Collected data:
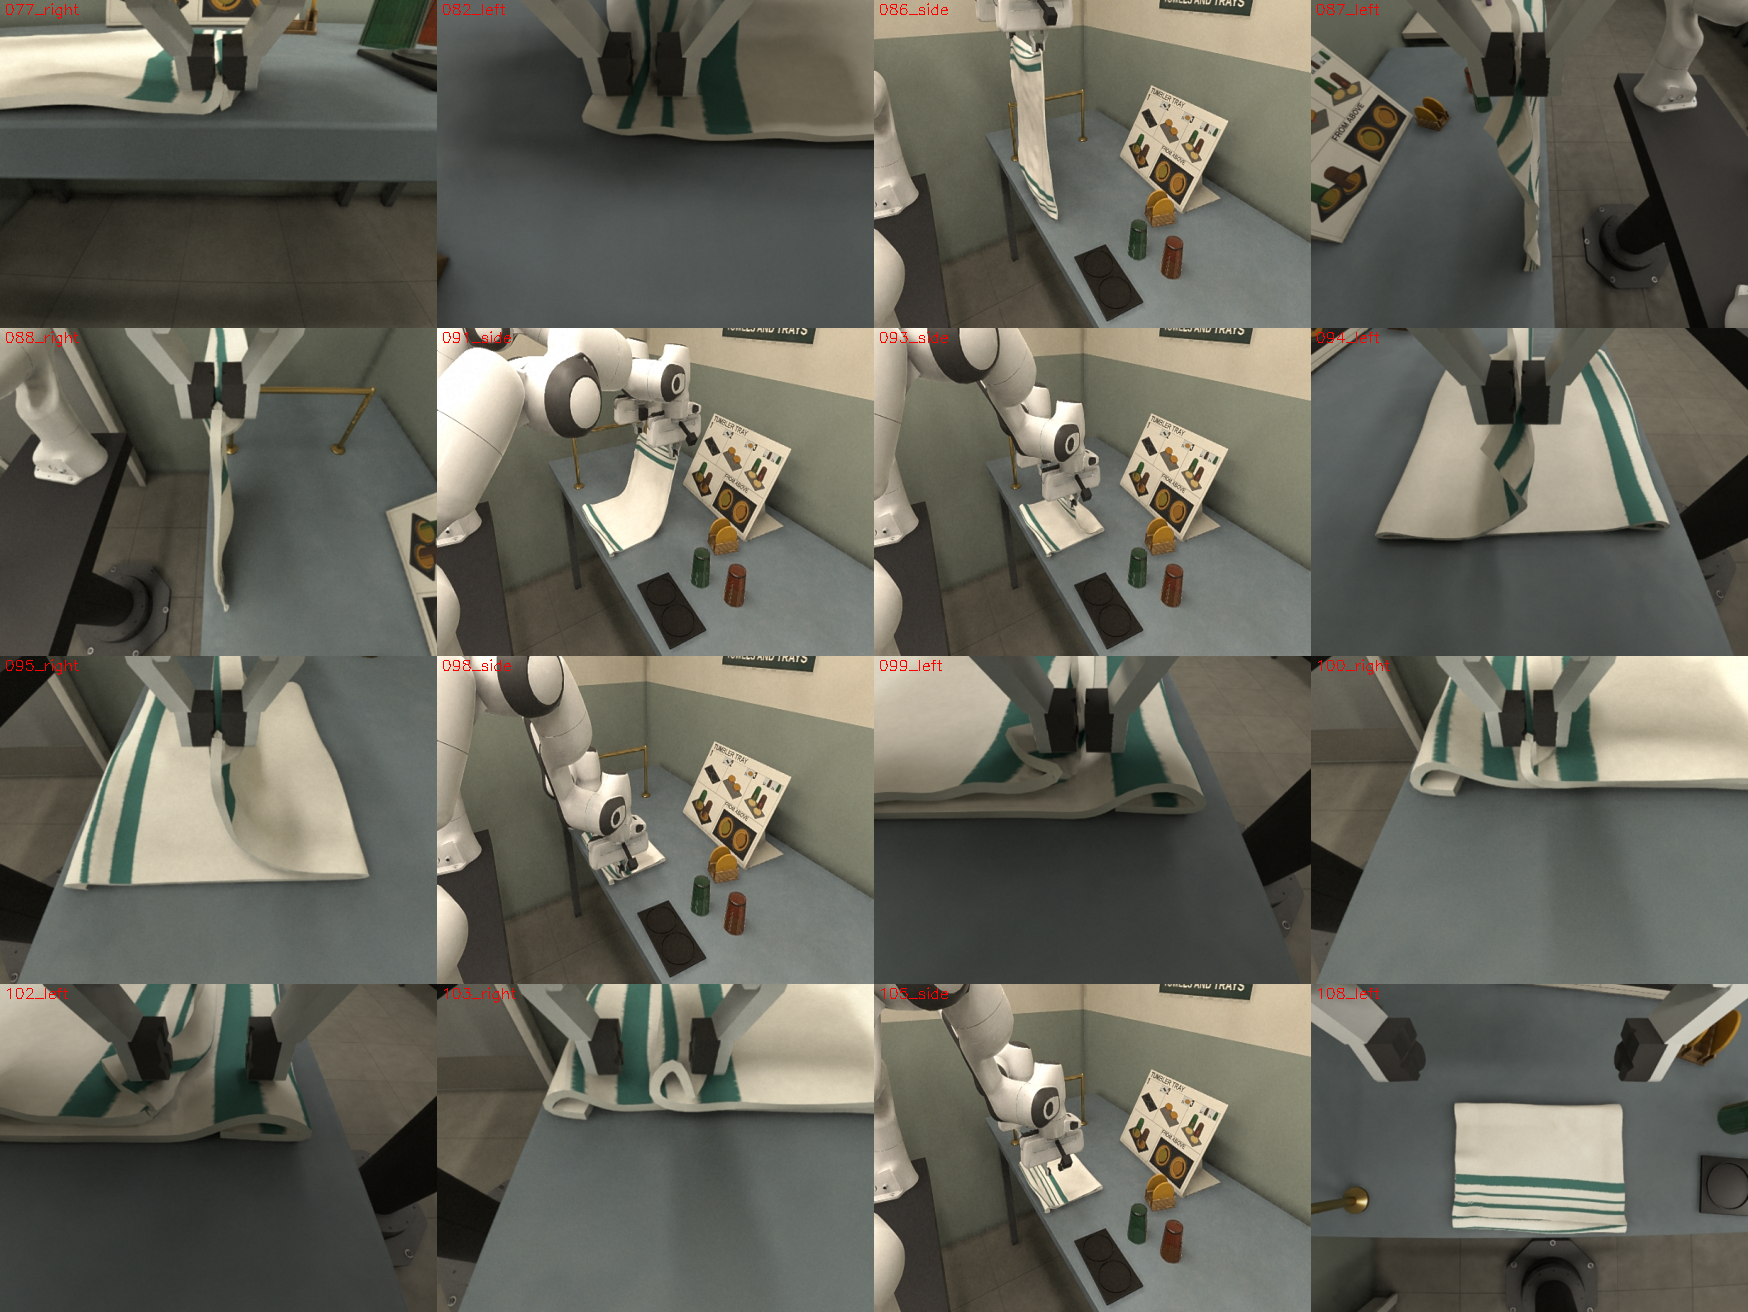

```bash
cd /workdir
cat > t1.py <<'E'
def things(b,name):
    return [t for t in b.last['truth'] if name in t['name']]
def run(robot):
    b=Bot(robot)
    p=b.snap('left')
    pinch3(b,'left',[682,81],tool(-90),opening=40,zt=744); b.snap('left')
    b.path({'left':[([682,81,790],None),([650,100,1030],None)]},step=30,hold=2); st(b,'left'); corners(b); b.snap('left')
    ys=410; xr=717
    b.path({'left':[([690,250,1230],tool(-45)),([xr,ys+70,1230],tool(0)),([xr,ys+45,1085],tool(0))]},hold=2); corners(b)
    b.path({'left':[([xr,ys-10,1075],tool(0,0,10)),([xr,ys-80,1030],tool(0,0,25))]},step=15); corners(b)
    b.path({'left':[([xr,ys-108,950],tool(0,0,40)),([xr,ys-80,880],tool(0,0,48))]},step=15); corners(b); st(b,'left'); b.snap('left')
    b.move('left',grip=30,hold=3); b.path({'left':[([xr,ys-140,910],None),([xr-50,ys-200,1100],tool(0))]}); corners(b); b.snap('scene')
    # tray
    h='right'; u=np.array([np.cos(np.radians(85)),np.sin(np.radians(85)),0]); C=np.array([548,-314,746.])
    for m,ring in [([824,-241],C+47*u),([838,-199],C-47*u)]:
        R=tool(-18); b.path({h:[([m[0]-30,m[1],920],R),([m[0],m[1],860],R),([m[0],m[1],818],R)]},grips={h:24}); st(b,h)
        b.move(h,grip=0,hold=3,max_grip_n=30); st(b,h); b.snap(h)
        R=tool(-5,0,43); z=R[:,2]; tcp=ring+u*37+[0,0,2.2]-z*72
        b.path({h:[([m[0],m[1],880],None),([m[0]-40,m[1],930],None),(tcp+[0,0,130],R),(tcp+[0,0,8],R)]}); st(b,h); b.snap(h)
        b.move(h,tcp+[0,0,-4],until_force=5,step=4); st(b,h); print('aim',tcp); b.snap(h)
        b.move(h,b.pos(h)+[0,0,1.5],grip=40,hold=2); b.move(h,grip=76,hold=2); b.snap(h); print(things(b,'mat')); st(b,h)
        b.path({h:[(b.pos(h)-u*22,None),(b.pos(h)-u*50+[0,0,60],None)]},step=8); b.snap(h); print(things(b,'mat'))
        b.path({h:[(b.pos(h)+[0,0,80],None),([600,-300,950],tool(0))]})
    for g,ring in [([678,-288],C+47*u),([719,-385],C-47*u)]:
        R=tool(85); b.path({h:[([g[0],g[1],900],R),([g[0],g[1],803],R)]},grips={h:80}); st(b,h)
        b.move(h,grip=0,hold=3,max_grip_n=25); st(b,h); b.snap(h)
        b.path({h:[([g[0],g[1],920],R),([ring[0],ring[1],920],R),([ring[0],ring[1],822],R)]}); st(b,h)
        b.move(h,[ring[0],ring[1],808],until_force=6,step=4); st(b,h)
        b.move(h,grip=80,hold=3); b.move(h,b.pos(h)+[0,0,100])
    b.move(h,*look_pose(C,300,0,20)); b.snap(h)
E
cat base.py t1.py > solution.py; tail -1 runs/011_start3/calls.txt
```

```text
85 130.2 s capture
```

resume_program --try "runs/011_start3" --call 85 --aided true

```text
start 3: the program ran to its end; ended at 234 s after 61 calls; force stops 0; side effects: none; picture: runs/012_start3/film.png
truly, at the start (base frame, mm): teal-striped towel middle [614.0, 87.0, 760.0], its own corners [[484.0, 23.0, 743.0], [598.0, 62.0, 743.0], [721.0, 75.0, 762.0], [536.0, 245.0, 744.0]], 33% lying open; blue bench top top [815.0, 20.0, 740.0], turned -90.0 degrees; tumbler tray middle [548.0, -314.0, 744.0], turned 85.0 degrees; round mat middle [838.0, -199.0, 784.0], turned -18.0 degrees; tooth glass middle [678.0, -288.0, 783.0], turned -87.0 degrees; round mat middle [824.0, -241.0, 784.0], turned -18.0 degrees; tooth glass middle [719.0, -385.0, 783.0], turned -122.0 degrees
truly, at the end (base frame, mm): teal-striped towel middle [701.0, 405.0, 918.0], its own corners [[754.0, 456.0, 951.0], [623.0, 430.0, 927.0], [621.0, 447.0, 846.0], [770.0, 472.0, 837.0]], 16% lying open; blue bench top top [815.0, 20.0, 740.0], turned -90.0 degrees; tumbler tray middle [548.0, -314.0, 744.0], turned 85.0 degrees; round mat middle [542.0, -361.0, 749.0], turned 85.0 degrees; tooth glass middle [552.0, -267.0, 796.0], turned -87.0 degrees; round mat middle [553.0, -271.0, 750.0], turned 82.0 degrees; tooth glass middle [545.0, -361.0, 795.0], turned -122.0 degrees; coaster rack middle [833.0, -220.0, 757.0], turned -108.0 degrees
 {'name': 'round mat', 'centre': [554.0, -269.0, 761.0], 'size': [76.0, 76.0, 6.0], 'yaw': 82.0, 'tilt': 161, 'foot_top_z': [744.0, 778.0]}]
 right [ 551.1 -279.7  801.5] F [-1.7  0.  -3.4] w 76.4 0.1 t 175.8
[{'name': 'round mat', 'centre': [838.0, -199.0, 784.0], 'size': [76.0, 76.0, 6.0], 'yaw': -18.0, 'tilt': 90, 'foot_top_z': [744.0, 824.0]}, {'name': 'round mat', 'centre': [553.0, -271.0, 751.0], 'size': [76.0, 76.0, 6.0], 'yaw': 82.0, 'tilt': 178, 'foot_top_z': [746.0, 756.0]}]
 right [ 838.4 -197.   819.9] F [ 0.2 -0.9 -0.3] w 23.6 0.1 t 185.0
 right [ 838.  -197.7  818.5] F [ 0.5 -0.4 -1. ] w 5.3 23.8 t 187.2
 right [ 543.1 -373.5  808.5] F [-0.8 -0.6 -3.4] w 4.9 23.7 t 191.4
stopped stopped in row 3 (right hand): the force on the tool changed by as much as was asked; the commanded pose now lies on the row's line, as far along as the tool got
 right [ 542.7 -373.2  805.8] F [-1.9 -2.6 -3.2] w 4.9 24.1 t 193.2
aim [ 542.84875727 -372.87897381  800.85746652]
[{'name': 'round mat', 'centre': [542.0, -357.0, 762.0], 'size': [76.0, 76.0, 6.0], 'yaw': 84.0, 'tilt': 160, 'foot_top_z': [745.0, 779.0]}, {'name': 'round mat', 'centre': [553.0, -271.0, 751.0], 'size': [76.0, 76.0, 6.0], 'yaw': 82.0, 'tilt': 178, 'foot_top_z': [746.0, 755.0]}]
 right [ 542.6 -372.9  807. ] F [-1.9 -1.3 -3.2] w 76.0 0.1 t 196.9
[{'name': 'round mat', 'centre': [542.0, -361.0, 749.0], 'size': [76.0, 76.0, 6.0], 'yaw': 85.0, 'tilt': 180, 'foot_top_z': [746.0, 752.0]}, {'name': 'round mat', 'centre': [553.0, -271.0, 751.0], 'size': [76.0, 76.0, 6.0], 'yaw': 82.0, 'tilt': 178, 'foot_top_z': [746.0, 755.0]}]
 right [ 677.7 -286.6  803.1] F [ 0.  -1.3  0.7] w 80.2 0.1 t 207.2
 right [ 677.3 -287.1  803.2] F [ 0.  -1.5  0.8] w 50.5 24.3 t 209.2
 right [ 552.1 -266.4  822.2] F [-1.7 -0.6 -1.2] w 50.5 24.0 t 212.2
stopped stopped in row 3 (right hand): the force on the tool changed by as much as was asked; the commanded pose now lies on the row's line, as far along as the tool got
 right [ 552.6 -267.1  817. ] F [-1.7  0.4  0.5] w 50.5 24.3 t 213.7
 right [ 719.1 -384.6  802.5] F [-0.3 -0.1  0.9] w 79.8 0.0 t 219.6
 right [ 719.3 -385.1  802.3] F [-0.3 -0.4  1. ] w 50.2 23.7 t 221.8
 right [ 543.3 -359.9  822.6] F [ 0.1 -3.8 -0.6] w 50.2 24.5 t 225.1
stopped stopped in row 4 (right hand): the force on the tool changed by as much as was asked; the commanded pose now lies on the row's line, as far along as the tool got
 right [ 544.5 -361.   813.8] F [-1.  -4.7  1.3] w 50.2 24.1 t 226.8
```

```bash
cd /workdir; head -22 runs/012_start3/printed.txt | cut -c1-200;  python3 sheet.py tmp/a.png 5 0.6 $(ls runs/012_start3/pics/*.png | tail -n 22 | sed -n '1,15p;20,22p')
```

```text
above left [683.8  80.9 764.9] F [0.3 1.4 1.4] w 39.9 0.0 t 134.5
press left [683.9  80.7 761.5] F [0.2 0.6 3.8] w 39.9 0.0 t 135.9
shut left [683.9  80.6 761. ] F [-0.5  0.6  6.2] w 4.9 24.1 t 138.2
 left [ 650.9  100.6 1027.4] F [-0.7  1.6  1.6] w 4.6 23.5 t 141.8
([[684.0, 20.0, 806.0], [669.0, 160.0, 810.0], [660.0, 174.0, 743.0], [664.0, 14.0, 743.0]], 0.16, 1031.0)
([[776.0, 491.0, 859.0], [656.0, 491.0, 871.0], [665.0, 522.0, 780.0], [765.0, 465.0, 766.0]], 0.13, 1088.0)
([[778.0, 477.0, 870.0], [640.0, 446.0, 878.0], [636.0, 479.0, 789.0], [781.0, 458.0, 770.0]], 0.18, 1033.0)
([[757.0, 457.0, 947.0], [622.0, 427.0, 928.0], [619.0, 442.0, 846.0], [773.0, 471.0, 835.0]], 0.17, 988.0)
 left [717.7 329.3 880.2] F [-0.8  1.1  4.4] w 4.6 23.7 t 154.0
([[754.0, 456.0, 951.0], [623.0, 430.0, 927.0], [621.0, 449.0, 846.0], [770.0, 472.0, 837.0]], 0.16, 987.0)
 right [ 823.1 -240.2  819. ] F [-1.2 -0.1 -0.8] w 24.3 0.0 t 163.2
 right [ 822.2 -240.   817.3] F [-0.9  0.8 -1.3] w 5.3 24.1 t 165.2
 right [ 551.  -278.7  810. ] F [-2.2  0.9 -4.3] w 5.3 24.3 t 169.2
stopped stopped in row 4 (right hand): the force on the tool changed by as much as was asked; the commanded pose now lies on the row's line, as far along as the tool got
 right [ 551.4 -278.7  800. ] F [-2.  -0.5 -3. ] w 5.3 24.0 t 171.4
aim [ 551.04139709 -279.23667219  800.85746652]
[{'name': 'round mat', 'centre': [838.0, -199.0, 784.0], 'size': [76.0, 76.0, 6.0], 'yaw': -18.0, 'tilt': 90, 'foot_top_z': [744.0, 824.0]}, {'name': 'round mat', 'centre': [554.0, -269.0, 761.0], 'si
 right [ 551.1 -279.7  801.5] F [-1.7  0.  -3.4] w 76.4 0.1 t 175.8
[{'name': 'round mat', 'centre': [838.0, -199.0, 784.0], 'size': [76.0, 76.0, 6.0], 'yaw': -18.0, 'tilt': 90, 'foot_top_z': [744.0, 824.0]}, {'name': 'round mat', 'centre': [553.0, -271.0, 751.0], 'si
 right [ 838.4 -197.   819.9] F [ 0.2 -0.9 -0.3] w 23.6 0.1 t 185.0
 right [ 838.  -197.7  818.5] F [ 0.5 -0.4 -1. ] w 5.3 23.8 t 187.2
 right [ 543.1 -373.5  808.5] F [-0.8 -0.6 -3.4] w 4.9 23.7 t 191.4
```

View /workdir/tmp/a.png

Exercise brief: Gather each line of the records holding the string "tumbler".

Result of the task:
truly, at the start (base frame, mm): teal-striped towel middle [614.0, 87.0, 760.0], its own corners [[484.0, 23.0, 743.0], [598.0, 62.0, 743.0], [721.0, 75.0, 762.0], [536.0, 245.0, 744.0]], 33% lying open; blue bench top top [815.0, 20.0, 740.0], turned -90.0 degrees; tumbler tray middle [548.0, -314.0, 744.0], turned 85.0 degrees; round mat middle [838.0, -199.0, 784.0], turned -18.0 degrees; tooth glass middle [678.0, -288.0, 783.0], turned -87.0 degrees; round mat middle [824.0, -241.0, 784.0], turned -18.0 degrees; tooth glass middle [719.0, -385.0, 783.0], turned -122.0 degrees
truly, at the end (base frame, mm): teal-striped towel middle [701.0, 405.0, 918.0], its own corners [[754.0, 456.0, 951.0], [623.0, 430.0, 927.0], [621.0, 447.0, 846.0], [770.0, 472.0, 837.0]], 16% lying open; blue bench top top [815.0, 20.0, 740.0], turned -90.0 degrees; tumbler tray middle [548.0, -314.0, 744.0], turned 85.0 degrees; round mat middle [542.0, -361.0, 749.0], turned 85.0 degrees; tooth glass middle [552.0, -267.0, 796.0], turned -87.0 degrees; round mat middle [553.0, -271.0, 750.0], turned 82.0 degrees; tooth glass middle [545.0, -361.0, 795.0], turned -122.0 degrees; coaster rack middle [833.0, -220.0, 757.0], turned -108.0 degrees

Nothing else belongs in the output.